Xiaodong Li's picture

Thanks. This is a very good point. The effects of pre-existing defects and the defects generated during manufacturing or practical applications are still, to a large extent, unknown. Experimental studies are very challenging. Careful calibrations are needed (critical) for such experiments.  Hope that modeling can provide some predictive results. I would like to see if any colleagues or friends happen to know such papers.

Again, thanks a lot.

Julia R. Greer's picture

Jaime, that is a very good point, thank you so much for bringing it up! YES, the types, the amount, and the "signature" of pre-existing defects is very important in mechanical properties, **especially** at the scales where the presence of surfaces plays an increasingly important role. 

Unfortunately, it is extremely difficult to precisely measure and assess the defect density and distribution in these nano-structures. One of the reasons why Nanoindentation is such a powerful technique is that you can start with a bulk material where such distributions are much  more easily controlled and measured - and then probe the small volume inside.

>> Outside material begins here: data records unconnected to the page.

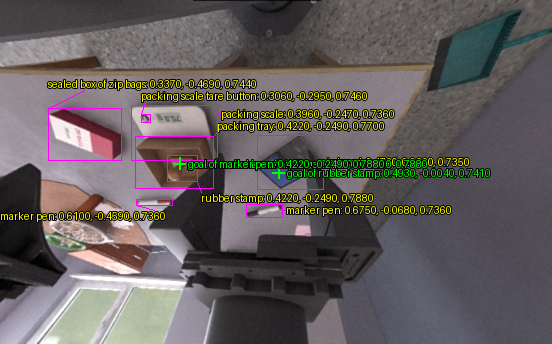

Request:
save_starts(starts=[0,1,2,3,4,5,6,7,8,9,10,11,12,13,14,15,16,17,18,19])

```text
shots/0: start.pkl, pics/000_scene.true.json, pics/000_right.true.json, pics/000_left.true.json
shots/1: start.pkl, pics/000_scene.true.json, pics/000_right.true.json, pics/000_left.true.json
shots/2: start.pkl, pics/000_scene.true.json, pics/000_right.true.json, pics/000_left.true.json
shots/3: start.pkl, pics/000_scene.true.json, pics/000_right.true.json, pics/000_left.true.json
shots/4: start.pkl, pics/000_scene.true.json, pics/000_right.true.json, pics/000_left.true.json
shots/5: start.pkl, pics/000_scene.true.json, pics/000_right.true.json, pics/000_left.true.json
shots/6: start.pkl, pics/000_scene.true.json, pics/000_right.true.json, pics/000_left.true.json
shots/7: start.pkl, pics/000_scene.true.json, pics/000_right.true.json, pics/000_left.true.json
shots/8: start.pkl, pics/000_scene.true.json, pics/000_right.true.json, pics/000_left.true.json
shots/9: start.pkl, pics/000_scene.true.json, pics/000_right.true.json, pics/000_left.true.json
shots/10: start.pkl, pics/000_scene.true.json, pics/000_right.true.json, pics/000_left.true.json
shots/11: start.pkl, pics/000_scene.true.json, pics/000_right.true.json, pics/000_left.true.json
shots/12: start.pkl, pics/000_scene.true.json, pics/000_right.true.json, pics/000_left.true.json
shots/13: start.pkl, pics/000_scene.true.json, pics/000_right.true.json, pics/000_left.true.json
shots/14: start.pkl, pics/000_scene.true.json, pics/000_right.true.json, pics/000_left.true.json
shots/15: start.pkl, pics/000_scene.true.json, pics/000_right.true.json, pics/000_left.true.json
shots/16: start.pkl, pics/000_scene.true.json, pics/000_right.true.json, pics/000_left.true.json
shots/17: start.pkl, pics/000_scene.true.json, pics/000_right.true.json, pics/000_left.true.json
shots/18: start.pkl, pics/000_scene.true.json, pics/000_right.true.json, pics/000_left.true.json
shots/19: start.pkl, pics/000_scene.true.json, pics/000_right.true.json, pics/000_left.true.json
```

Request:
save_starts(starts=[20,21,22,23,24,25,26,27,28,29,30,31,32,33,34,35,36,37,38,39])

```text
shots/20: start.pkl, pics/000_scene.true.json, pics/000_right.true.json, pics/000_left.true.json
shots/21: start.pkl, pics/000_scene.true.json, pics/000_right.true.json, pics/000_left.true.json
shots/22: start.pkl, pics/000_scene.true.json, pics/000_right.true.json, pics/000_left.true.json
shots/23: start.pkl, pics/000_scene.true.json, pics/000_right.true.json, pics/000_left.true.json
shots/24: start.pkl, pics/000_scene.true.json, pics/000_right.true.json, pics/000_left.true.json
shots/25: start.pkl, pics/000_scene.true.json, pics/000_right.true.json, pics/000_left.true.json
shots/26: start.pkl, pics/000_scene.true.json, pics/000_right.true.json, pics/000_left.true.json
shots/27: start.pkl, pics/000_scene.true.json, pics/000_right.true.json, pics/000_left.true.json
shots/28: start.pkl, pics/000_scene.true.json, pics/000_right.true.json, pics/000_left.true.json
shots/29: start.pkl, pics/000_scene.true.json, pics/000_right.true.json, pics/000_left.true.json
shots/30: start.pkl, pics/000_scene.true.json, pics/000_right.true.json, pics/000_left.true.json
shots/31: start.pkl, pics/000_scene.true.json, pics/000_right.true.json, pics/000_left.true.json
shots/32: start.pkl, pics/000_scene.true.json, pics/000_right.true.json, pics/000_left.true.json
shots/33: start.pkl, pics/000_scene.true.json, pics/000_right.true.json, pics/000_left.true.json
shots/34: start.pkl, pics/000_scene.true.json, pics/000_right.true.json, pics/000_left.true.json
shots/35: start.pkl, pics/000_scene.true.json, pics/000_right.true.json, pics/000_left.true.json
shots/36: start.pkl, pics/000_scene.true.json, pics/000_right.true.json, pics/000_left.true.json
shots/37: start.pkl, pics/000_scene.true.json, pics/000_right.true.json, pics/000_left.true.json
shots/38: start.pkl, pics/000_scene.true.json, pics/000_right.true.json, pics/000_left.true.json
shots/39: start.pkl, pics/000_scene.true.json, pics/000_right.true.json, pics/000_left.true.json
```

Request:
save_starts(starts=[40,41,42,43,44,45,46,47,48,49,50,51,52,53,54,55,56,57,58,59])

However, in the SURFACE-dominated strutures - just like you said - the FIB machining, the pre-existing defects, and the atomic roughness will all add to the stress-strain response, but the precise measurements are yet to be reportd. We actually just recently submitted a paper on the effects of the FIB damage layer in gold nanopillars to Acta MAterialia (hopefully it will get accepted ;-) )  - including some analytical modeling.

Thank you very much! 

Julia Rosolovsky Greer

Zaoyang Guo's picture

 Dear Julia,


A few years ago, we exploered the size effect from strain gradient plasticity:


 I don't know if it works or not when the size of the structure is under 200 nm.


Hope this helps,



Julia R. Greer's picture

Thank you Zaoyang, I will definitely check it out! 


Julia Rosolovsky Greer

Cai Wei's picture

Thanks, Julia, for this timely discussion.  This is one of the interesting cases where experimentalists and theoriests need to work closely together to solve the puzzle.  I will try to highlight the insight gained from and current limitations of computer simulations of nano-scale mechanics in the forthcoming Journal Club discussion on July 15.

Wei Cai

Julia R. Greer's picture


THank you, Wei, I am very much looking forward to the Journal Club that you are going to lead very soon! 

Julia Rosolovsky Greer

Xiaodong Li's picture

Thanks a lot Julia and Wei. I agree. Your upcoming July theme will be of great interest. From experimental side, now we pretty much focus on elastic modulus and strength. How about other mechanical properties? For example, fatigue properties of nanostructures? We did some tests before and found some interesting phenomena (see below). I seek help from theoriests/modelers to get in-depth understanding.

Again, thanks for the help.

X. D. Li and B. Bhushan, "Fatigue Studies of Nanoscale Structures for MEMS/NEMS Applications Using Nanoindentation Techniques," Surface and Coatings Technology, 163 (2003) 521-526.

X. D. Li and B. Bhushan, "Development of a Nanoscale Fatigue Measurement Technique and Its Application to Ultrathin Amorphous Carbon Coatings," Scripta Materialia, 47 (2002) 473-479.